- Musikot Location in Nepal Musikot Musikot (Nepal)
- Coordinates: 28°11′N 83°21′E﻿ / ﻿28.18°N 83.35°E
- Country: Nepal
- Province: Lumbini Province
- District: Gulmi
- Established: 14 May 2022

Government
- • Type: Mayor-council
- • Mayor: Mr. Jivan Kharel
- • Deputy mayor: Mrs. Ganga Shrestha

Area
- • Total: 114.74 km^{2} (44.30 sq mi)

Population (2021)
- • Total: 28,454
- • Density: 247.99/km^{2} (642.28/sq mi)
- Time zone: UTC+5:45 (NST)
- Website: official website

= Musikot, Gulmi =

Musikot (मुसिकोट) is an urban municipality located in Gulmi District of Lumbini Province of Nepal.
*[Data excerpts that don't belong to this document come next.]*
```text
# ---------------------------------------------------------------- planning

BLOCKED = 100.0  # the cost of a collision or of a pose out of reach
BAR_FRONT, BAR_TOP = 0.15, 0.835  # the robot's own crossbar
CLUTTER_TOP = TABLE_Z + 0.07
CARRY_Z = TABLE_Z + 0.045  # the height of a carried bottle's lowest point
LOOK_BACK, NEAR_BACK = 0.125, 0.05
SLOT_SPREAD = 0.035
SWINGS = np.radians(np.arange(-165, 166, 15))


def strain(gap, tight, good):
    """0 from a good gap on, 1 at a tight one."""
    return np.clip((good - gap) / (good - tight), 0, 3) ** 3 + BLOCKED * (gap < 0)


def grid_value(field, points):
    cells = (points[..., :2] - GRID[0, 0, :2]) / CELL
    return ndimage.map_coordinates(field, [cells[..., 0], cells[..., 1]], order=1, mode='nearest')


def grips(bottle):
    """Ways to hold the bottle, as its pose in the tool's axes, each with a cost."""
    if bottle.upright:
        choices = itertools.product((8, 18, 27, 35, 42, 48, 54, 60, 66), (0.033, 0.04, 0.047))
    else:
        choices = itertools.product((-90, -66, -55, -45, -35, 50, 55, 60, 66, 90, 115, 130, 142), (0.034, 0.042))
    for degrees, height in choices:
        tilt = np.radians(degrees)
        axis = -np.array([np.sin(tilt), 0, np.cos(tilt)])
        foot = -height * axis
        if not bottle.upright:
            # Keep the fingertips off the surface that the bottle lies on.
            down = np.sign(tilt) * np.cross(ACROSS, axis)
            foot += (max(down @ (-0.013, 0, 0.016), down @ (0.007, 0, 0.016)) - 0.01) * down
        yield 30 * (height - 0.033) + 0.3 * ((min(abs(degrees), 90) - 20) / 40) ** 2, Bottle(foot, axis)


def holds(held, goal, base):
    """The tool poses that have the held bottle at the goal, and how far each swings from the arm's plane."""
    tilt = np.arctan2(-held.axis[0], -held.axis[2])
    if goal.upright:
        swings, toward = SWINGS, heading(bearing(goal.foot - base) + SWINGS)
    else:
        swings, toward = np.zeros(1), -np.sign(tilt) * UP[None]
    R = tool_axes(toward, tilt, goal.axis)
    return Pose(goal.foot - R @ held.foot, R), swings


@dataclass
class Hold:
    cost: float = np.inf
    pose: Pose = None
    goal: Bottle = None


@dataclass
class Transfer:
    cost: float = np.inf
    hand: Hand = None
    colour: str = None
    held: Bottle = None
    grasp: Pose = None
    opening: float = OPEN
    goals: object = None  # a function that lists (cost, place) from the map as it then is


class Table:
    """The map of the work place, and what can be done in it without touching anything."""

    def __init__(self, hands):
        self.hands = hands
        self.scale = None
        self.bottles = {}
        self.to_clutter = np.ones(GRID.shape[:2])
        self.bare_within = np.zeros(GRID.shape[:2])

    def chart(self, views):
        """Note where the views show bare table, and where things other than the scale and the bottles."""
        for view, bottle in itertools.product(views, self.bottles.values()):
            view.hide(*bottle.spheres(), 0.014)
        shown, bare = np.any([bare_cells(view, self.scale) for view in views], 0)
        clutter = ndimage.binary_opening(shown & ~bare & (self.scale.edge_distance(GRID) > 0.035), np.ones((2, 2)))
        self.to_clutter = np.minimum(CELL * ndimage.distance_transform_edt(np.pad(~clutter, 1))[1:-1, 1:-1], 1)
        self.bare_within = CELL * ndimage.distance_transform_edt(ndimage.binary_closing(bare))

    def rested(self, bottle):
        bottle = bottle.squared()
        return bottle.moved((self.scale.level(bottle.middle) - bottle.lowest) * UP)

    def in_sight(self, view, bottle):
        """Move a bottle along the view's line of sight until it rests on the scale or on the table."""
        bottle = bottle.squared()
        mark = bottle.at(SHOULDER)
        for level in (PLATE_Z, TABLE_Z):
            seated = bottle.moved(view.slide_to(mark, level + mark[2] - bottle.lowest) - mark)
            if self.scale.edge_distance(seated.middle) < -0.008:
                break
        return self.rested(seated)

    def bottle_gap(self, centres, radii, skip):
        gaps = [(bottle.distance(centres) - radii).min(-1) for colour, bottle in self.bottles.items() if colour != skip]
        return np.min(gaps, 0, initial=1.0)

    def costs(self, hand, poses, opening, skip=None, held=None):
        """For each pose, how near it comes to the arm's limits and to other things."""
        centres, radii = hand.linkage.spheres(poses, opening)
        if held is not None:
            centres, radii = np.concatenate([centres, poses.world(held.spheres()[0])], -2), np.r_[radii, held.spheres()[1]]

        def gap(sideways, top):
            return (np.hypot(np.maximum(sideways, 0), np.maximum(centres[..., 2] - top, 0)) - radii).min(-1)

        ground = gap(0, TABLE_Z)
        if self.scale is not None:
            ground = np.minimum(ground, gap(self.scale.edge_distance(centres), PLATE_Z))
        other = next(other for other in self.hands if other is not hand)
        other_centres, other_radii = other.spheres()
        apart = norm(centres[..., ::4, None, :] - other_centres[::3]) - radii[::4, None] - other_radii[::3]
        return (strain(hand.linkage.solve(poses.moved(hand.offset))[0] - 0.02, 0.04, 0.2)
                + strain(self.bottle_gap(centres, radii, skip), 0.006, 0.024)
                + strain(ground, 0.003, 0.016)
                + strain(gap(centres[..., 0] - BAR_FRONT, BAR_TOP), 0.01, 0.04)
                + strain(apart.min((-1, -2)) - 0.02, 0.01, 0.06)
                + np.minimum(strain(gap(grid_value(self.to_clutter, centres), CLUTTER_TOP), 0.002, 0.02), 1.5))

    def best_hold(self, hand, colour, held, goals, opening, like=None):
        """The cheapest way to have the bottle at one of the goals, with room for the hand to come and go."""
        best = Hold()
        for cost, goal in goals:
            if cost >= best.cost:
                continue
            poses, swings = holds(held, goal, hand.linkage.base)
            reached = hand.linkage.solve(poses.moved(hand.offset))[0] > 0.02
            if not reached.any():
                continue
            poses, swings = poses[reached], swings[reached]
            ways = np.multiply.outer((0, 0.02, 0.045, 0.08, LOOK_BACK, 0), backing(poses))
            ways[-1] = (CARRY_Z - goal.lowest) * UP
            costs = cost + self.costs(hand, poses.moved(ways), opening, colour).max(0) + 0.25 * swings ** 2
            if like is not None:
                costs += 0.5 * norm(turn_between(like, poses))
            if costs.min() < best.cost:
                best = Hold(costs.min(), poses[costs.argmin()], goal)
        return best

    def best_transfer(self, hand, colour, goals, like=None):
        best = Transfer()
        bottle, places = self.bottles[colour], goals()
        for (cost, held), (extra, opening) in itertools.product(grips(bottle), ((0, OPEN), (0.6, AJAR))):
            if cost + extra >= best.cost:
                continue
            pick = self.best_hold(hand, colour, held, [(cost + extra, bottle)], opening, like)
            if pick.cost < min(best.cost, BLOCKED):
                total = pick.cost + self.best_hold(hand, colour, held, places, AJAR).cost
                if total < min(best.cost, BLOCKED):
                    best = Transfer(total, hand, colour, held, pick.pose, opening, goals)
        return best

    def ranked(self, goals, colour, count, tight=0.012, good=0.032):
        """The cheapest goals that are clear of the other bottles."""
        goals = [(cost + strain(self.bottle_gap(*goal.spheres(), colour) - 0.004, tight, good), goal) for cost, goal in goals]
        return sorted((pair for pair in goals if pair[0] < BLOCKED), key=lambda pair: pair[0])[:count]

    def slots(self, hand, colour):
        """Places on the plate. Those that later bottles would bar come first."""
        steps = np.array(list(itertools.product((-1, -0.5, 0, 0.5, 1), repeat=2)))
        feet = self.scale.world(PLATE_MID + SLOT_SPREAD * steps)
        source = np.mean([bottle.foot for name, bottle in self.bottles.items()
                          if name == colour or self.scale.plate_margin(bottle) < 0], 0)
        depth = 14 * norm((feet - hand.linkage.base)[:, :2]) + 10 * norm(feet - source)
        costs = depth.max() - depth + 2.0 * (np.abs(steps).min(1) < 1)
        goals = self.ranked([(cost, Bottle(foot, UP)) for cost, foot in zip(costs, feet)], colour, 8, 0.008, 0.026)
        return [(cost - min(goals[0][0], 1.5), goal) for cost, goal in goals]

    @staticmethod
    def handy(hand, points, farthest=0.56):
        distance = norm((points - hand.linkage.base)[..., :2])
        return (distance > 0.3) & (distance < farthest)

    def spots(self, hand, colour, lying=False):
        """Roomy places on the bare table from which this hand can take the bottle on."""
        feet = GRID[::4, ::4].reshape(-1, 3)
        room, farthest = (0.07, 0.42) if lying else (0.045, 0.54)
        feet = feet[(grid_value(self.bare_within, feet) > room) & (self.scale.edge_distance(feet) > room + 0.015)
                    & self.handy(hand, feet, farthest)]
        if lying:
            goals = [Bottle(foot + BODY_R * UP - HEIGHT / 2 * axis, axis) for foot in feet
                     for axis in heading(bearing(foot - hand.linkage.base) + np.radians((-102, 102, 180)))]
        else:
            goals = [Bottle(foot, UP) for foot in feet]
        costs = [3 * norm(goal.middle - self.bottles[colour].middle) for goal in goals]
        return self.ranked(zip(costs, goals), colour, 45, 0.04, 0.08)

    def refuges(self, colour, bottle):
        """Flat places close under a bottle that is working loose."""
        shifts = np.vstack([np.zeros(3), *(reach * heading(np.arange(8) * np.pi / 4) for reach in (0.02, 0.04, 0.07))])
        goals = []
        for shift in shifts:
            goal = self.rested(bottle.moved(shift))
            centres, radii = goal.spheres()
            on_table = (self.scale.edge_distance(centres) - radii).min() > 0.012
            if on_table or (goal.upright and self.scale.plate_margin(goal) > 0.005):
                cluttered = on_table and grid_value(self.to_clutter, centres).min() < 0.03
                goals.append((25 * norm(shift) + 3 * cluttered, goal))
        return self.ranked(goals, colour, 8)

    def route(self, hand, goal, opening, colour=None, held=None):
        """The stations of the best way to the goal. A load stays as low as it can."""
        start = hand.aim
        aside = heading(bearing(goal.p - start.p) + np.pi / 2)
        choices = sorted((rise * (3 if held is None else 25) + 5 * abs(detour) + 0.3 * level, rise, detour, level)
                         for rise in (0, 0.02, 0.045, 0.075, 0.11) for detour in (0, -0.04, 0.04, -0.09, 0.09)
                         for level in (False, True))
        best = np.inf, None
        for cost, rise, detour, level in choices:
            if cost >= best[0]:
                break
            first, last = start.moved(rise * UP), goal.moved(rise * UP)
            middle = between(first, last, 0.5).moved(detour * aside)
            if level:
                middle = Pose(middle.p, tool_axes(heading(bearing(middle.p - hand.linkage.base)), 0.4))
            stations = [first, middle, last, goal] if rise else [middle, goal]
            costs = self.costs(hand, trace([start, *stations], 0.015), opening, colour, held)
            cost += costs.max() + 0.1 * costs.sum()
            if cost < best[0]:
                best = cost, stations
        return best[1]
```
The total area of the municipality is 114.74 km2 and the total population of the municipality as of 2011 Nepal census is 32,802 individuals. The municipality is divided into total 9 wards.

On 10 March 2017 Government of Nepal announced 744 local level units as per the new constitution of Nepal 2015, Musikot municipality came into existence merging following former VDCs: Arlangkot, Paudi Amarahi, Musikot, Badagaun, Aanpchaur, Kurgha, Wami Taksar and some parts of Neta. The headquarters of the municipality are located at Wami Taksar.

==Demographics==

According to the 2021 Nepal census, the linguistic composition of Musikot Municipality was as follows: 97.2% of the population spoke Nepali as their first language, 1.1% spoke Nepalbhasha (Newari), 1.0% spoke Gurung, 0.3% spoke Bhojpuri, 0.2% spoke Magar Dhut, 0.1% spoke Tharu, 0.05% spoke Tamang, and 0.2% spoke other languages.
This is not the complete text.